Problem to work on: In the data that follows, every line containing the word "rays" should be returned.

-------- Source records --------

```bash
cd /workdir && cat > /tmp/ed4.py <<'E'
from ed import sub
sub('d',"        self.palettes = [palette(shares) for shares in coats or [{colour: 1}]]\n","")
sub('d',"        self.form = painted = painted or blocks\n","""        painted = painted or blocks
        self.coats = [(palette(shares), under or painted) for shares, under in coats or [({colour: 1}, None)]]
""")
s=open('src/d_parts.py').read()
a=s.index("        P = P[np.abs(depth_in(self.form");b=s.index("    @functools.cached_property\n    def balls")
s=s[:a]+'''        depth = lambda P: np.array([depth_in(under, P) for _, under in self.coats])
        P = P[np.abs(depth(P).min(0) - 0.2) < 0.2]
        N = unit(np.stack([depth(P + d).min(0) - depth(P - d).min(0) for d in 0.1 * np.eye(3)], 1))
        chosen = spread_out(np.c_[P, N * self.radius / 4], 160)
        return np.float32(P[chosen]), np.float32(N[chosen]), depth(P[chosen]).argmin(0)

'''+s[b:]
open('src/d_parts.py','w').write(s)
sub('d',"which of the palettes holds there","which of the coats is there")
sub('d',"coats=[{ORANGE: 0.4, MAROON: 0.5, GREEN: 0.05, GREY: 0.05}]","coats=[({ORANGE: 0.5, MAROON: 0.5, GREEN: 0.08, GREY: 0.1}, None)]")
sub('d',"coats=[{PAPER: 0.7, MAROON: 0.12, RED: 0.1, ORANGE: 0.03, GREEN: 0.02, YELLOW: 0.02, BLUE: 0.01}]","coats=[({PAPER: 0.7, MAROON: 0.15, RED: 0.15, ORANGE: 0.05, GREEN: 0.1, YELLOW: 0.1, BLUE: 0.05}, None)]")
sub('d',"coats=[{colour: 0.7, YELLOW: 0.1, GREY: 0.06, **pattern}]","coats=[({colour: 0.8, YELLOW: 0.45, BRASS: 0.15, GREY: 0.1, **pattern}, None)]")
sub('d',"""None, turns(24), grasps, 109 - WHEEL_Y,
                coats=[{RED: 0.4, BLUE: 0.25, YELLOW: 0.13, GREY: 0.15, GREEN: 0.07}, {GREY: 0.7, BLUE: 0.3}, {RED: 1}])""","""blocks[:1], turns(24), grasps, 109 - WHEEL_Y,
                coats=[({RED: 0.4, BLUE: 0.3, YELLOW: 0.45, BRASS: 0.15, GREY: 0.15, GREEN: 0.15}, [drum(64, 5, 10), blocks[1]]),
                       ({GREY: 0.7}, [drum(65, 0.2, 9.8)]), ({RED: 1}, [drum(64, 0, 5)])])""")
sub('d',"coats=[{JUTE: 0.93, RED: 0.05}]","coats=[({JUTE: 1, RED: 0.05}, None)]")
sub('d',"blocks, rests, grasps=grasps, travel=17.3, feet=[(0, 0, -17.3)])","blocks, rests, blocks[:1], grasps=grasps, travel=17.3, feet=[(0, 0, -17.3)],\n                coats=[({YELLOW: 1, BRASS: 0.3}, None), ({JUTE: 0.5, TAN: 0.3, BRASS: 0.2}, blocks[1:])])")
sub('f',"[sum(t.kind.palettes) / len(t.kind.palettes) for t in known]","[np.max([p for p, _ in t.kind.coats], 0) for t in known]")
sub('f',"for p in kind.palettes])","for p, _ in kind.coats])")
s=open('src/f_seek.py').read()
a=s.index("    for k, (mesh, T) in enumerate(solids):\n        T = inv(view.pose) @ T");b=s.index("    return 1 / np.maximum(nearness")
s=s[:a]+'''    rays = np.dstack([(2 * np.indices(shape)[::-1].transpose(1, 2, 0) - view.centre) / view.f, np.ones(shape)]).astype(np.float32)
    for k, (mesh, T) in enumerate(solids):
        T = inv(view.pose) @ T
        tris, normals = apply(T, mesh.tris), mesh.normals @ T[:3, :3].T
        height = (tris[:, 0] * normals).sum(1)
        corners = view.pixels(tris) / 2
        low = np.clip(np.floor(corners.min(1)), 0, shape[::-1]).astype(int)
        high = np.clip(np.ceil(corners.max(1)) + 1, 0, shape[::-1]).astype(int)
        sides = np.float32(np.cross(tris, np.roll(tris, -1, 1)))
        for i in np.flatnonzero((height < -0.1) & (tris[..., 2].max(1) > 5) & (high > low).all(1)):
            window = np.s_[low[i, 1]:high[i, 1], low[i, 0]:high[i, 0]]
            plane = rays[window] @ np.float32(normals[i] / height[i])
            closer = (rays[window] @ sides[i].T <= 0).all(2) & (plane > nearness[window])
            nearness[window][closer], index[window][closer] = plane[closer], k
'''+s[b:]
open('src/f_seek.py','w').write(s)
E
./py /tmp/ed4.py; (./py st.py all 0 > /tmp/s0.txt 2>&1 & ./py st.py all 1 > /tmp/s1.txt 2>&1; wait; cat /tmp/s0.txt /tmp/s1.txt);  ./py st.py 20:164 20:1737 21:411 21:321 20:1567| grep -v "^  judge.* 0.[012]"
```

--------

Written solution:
s=s[:a]+'''    rays = np.dstack([(2 * np.indices(shape)[::-1].transpose(1, 2, 0) - view.centre) / view.f, np.ones(shape)]).astype(np.float32)
            plane = rays[window] @ np.float32(normals[i] / height[i])
            closer = (rays[window] @ sides[i].T <= 0).all(2) & (plane > nearness[window])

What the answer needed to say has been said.